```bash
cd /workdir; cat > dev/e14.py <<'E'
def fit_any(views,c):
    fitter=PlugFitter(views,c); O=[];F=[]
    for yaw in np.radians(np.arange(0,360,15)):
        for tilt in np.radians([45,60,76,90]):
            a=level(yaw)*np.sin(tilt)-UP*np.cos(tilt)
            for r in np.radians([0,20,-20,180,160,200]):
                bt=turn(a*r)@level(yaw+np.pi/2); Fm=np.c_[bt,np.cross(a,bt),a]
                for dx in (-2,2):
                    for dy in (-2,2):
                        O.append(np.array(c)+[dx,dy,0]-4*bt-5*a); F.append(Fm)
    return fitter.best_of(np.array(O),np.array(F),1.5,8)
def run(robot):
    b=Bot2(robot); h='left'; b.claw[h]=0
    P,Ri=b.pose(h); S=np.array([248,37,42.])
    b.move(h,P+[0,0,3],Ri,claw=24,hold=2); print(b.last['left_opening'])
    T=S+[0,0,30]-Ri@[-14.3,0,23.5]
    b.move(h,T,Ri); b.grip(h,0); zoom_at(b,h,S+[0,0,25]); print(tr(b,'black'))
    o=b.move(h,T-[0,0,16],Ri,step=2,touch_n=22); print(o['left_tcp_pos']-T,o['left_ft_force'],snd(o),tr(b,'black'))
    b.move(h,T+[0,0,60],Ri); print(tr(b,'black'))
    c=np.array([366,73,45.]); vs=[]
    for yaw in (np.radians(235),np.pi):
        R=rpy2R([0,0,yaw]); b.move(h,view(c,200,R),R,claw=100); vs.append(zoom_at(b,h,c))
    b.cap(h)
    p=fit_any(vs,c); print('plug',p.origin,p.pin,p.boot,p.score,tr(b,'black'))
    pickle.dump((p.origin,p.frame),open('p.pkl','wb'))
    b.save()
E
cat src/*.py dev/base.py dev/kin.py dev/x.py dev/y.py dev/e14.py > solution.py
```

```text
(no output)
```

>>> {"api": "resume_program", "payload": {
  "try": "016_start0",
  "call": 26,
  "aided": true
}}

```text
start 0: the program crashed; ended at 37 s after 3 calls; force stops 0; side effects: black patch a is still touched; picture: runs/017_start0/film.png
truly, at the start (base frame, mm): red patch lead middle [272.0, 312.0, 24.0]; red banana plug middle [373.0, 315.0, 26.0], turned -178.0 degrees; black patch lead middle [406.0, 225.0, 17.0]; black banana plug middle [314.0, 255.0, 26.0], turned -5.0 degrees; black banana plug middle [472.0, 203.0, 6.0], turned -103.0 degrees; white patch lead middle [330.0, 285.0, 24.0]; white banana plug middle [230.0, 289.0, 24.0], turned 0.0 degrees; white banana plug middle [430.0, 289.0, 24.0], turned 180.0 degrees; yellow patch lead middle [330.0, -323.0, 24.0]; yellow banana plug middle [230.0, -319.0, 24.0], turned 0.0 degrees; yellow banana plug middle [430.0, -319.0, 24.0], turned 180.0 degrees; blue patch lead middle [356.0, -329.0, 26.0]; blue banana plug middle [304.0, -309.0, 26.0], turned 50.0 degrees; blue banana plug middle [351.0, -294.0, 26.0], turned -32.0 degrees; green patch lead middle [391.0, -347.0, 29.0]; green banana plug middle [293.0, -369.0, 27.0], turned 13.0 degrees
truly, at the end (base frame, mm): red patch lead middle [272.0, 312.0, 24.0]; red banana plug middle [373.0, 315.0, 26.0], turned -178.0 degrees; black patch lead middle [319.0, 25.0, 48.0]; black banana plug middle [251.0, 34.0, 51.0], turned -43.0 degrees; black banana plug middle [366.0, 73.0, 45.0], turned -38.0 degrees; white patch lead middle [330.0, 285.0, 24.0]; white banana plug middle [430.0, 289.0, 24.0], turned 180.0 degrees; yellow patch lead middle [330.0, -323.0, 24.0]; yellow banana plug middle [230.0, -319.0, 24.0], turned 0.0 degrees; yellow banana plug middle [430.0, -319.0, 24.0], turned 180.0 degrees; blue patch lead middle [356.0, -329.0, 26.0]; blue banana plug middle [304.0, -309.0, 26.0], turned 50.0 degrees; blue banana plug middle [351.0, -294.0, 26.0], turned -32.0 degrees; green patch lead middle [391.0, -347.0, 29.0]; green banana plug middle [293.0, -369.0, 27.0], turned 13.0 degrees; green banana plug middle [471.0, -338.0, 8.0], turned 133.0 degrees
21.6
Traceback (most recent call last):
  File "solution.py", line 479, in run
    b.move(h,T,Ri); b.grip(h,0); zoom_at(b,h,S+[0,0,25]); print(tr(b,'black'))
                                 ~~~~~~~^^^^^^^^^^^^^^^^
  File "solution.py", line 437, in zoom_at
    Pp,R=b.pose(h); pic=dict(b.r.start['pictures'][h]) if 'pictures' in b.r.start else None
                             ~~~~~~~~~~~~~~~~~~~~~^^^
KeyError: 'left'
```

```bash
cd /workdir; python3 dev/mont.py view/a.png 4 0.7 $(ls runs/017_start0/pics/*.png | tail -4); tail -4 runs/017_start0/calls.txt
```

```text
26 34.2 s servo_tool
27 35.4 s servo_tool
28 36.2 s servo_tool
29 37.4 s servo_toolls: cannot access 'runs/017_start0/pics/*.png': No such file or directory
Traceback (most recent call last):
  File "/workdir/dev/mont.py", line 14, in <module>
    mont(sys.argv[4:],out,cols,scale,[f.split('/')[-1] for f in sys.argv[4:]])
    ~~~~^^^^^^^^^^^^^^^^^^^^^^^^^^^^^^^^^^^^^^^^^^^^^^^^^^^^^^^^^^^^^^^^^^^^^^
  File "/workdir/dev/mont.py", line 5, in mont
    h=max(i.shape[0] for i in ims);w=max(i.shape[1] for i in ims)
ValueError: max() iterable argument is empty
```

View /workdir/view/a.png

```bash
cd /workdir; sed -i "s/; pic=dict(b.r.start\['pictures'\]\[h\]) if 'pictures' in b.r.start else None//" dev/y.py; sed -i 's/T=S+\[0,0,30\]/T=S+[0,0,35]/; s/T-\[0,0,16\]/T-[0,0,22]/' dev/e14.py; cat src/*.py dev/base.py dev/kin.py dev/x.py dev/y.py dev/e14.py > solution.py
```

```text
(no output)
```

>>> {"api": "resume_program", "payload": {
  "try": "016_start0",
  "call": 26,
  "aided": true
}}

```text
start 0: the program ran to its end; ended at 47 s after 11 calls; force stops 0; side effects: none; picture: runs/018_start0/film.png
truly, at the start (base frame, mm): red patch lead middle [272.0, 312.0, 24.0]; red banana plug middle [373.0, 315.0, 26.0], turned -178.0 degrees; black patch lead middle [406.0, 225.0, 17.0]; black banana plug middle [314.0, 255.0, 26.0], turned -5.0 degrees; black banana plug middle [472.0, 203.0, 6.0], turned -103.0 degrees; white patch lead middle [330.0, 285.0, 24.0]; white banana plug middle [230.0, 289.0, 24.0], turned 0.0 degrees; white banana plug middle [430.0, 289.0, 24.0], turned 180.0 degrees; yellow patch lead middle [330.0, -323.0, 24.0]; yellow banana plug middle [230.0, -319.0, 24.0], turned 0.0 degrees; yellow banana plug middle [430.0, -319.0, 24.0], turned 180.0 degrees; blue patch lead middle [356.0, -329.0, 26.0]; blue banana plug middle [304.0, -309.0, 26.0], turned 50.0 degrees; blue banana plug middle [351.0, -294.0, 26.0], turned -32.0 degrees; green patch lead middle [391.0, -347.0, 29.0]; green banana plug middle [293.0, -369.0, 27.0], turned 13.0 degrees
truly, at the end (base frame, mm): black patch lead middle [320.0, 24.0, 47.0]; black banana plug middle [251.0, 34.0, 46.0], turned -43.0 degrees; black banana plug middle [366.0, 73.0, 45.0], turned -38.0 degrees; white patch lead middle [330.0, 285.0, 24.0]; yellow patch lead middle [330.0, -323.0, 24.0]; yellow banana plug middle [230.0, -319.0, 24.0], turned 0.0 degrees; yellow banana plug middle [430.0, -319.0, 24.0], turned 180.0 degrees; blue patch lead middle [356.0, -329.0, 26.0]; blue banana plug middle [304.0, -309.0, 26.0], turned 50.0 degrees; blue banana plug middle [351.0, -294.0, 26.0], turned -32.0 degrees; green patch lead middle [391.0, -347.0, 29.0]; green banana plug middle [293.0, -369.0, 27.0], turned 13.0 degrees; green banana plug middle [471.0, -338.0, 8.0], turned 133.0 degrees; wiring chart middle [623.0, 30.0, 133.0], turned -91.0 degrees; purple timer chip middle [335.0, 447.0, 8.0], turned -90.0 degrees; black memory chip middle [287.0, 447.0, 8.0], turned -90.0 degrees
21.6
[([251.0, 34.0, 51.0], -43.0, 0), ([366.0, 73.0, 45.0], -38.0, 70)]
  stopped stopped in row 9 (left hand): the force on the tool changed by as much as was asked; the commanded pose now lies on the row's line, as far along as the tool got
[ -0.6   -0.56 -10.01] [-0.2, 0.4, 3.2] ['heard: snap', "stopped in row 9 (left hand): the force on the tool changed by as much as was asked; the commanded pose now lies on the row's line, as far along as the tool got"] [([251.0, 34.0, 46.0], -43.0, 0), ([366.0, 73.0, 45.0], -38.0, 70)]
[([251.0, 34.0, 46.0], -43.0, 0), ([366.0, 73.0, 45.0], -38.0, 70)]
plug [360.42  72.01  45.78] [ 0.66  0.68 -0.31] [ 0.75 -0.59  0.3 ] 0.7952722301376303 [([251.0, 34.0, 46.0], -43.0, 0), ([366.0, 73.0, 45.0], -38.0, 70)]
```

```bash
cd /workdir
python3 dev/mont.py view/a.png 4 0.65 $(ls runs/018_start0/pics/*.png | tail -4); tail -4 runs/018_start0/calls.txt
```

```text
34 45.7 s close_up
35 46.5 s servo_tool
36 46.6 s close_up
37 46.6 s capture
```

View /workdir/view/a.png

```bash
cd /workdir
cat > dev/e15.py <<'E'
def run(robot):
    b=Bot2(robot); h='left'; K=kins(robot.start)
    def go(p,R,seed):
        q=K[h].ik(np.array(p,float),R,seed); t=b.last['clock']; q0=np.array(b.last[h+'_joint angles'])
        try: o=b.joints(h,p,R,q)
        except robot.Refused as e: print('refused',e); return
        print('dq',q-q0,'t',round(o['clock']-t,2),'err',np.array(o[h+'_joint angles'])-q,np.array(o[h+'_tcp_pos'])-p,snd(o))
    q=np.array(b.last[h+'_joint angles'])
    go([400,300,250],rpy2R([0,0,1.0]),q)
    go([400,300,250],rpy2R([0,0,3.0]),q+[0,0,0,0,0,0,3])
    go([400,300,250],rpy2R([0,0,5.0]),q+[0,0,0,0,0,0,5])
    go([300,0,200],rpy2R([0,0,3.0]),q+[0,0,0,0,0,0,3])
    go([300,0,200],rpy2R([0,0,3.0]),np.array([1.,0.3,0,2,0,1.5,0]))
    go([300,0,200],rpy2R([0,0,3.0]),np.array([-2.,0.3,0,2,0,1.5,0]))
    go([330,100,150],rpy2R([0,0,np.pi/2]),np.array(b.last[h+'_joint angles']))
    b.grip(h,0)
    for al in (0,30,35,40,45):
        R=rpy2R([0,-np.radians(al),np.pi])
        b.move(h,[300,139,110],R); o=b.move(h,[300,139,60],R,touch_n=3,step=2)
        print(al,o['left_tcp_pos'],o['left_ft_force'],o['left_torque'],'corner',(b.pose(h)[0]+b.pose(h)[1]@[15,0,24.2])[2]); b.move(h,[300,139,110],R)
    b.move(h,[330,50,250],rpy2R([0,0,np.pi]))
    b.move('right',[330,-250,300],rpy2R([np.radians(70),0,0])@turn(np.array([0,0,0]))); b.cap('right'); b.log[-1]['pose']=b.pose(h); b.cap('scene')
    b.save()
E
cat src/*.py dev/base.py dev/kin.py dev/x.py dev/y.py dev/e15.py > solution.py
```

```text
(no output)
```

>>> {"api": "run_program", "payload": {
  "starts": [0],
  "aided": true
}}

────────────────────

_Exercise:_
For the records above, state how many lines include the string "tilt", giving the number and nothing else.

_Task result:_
2